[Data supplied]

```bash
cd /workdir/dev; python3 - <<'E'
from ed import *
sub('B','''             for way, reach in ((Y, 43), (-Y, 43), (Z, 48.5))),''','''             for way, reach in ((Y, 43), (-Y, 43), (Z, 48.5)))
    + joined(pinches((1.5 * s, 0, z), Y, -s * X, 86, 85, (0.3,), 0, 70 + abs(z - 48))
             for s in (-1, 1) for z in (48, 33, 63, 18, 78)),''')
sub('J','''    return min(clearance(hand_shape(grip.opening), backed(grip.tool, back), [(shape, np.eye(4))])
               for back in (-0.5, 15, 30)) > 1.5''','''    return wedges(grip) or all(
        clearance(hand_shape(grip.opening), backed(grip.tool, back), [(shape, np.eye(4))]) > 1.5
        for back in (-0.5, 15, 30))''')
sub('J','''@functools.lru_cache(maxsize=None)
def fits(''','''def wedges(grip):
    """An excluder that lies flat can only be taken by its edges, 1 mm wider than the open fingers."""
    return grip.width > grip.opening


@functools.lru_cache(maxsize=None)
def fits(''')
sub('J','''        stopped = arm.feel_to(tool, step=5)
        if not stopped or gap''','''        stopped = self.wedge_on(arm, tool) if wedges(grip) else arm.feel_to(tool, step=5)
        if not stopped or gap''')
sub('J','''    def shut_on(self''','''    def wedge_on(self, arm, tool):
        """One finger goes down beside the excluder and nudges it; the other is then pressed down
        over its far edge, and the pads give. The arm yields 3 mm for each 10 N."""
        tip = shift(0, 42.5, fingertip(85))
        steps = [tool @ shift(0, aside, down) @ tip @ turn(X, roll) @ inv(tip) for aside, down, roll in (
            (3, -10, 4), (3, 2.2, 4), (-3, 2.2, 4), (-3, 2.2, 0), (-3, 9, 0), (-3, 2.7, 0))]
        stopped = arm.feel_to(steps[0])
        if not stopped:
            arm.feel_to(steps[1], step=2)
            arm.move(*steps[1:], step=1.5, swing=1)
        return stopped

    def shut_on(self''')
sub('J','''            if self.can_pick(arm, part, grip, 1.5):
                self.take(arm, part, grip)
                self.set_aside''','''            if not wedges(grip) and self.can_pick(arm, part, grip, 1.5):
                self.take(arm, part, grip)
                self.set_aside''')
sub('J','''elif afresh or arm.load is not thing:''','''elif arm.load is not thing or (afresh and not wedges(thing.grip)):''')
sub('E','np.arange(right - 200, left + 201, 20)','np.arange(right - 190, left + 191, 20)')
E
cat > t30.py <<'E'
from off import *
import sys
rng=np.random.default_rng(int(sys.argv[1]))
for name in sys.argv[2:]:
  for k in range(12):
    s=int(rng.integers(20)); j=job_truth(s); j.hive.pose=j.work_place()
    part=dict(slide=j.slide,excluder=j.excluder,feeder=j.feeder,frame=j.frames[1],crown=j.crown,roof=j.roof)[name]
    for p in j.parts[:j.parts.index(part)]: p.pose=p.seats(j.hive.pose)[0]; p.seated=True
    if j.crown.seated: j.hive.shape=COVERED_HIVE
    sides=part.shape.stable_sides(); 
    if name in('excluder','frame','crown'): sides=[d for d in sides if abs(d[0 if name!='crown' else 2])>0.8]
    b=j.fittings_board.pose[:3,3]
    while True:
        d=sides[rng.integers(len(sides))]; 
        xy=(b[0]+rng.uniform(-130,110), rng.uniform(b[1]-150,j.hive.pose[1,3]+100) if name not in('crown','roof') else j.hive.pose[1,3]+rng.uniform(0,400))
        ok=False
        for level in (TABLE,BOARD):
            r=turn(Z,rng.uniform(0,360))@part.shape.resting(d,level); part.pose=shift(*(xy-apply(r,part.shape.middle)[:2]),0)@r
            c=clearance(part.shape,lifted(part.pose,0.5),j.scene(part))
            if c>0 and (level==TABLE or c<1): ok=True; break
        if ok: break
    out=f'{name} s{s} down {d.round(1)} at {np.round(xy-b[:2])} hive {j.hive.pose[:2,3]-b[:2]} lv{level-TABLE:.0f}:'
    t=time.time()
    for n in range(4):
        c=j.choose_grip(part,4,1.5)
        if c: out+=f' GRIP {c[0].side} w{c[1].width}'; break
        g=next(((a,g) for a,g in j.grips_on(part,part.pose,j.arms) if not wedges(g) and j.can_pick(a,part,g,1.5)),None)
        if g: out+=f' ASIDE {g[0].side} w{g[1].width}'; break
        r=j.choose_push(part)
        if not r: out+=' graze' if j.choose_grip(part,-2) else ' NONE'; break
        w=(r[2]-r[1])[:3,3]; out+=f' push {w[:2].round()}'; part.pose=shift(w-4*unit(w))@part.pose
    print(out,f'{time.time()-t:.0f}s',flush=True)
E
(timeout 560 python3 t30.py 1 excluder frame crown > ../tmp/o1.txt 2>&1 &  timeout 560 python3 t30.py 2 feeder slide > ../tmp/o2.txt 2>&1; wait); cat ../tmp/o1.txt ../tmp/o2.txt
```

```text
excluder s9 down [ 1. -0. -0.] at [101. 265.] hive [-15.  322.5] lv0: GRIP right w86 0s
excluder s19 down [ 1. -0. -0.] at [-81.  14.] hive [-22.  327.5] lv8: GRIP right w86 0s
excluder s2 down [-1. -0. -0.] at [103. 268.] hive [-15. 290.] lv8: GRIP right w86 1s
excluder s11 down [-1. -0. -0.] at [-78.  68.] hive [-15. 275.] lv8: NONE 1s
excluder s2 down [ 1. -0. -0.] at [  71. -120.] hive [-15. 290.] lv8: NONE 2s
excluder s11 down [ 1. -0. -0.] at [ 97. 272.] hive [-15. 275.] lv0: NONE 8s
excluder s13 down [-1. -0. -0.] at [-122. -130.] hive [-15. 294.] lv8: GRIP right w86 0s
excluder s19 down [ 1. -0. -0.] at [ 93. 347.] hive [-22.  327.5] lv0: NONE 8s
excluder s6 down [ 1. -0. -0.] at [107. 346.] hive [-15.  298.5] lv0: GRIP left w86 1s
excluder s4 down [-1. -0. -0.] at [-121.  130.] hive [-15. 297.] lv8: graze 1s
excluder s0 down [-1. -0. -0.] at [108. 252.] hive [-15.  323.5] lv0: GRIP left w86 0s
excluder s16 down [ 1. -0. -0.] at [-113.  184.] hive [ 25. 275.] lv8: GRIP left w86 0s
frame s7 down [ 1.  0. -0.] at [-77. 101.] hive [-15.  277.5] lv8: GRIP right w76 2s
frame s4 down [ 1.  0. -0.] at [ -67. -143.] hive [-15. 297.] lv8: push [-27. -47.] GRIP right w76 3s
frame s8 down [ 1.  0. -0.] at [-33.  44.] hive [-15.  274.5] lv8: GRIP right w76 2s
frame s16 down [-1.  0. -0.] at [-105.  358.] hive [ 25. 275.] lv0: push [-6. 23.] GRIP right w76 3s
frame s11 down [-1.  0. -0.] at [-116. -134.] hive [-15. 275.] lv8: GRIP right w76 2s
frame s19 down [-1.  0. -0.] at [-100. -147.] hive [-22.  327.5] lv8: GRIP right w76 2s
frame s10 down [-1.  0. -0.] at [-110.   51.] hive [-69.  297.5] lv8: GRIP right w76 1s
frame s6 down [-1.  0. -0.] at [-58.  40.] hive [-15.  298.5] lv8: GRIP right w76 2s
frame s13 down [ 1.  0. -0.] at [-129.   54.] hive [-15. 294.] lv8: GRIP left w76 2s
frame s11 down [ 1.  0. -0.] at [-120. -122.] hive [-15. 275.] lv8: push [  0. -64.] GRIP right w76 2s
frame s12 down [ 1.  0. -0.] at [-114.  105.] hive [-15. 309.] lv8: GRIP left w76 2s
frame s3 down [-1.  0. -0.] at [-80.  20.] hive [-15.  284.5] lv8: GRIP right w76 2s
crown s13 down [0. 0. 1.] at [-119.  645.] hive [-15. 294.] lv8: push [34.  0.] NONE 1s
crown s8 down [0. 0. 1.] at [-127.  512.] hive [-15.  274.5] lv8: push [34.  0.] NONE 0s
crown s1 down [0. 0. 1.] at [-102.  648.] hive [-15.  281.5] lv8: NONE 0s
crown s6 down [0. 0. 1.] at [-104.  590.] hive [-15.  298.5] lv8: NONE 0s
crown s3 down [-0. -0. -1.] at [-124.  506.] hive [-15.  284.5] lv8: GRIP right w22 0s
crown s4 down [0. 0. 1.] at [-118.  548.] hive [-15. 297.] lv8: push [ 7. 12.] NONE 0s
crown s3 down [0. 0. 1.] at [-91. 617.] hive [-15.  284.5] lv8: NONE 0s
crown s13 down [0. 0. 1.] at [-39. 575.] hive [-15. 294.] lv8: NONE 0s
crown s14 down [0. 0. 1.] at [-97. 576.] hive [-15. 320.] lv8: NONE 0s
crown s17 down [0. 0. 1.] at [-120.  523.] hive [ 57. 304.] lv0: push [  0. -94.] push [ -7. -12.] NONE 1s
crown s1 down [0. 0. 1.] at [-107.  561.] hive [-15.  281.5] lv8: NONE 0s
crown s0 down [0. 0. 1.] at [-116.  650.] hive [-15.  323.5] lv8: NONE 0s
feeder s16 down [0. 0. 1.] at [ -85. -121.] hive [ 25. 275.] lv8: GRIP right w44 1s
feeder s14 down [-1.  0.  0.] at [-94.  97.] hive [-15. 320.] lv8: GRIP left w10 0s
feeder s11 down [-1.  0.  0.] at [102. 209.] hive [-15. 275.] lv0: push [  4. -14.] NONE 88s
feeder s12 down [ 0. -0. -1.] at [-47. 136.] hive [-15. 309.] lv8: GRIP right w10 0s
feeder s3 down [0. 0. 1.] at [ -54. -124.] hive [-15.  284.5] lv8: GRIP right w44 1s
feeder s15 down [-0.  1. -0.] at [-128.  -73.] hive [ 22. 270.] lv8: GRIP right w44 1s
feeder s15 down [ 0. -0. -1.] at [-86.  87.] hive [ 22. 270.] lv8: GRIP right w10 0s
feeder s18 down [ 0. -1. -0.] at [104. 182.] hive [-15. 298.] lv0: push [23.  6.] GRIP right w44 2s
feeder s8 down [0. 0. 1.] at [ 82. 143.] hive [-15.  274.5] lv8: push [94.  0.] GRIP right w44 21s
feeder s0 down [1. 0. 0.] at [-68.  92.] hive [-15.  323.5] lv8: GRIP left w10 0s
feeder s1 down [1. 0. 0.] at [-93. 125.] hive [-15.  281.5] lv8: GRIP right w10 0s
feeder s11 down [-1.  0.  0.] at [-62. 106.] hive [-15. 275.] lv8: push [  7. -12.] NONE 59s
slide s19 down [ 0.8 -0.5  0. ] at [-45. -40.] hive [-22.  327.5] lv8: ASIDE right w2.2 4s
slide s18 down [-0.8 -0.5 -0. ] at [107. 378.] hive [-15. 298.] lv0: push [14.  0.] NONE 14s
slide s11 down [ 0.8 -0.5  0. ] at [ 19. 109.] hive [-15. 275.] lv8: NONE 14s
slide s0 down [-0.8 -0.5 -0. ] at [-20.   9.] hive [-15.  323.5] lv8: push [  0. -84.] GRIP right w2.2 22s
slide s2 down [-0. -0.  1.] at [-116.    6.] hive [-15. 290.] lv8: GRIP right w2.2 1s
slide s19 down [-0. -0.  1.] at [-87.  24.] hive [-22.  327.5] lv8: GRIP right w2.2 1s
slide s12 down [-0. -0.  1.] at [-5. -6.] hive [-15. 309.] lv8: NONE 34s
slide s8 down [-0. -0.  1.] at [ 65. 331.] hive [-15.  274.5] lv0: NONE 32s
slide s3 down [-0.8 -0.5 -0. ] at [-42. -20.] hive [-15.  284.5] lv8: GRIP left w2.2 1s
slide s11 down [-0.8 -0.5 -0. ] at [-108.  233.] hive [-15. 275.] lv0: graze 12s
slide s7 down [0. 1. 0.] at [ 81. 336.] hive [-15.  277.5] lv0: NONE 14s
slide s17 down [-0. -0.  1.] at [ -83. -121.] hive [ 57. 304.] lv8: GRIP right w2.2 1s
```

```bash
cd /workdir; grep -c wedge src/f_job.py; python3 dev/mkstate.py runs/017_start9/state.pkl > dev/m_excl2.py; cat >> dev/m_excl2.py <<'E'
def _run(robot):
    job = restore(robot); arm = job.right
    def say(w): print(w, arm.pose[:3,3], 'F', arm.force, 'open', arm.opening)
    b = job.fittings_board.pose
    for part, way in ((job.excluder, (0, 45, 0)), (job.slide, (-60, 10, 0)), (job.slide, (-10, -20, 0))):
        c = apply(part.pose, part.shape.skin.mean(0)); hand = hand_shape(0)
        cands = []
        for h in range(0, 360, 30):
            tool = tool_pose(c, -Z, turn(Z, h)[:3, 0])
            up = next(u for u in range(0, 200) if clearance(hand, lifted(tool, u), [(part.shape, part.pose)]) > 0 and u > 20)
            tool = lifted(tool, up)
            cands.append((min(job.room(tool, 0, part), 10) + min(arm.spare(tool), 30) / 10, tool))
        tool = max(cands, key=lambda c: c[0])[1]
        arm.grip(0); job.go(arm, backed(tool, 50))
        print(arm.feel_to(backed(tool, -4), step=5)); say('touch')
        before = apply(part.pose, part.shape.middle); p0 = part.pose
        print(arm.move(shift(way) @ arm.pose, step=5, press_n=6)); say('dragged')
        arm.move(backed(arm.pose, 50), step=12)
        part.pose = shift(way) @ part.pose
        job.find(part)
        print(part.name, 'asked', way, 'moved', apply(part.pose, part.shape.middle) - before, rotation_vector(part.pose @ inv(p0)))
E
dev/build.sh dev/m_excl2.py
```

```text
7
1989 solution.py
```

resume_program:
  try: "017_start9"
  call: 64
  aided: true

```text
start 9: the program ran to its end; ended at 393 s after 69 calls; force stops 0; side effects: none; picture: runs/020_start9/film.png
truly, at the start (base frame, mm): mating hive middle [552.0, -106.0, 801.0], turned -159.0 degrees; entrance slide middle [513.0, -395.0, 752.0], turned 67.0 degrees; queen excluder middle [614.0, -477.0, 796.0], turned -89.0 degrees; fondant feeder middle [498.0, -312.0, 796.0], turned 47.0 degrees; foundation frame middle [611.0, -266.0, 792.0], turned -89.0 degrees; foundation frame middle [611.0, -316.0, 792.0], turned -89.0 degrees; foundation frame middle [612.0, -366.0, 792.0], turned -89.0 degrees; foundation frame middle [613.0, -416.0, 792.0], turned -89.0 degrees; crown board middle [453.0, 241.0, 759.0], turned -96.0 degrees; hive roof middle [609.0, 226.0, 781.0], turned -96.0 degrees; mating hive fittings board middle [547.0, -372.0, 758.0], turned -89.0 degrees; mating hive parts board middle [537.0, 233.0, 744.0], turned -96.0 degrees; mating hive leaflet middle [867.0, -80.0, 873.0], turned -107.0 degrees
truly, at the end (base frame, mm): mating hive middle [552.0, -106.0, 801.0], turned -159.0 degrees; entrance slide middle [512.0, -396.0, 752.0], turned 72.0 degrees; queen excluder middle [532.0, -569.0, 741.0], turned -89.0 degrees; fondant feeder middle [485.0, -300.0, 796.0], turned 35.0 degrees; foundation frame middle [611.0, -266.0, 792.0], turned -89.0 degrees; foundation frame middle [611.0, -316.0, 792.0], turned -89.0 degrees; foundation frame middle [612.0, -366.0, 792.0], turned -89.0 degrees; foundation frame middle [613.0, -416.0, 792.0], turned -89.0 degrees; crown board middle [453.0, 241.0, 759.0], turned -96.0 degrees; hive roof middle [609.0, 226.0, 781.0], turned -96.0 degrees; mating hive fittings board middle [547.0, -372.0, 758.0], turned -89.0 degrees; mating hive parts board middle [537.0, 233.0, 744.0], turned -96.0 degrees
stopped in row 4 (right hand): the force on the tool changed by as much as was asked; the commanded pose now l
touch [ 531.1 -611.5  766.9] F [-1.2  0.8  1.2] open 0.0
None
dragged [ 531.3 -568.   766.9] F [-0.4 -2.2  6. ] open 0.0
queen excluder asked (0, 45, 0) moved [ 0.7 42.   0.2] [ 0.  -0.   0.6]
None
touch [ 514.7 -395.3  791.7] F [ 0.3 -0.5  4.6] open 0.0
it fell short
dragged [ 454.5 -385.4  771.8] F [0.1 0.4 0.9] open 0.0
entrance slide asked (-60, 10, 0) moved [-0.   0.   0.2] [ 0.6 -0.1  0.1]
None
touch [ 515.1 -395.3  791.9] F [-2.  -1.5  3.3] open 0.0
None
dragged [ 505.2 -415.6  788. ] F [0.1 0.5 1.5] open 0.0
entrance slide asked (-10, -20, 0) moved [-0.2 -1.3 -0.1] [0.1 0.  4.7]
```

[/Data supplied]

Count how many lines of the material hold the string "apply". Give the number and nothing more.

4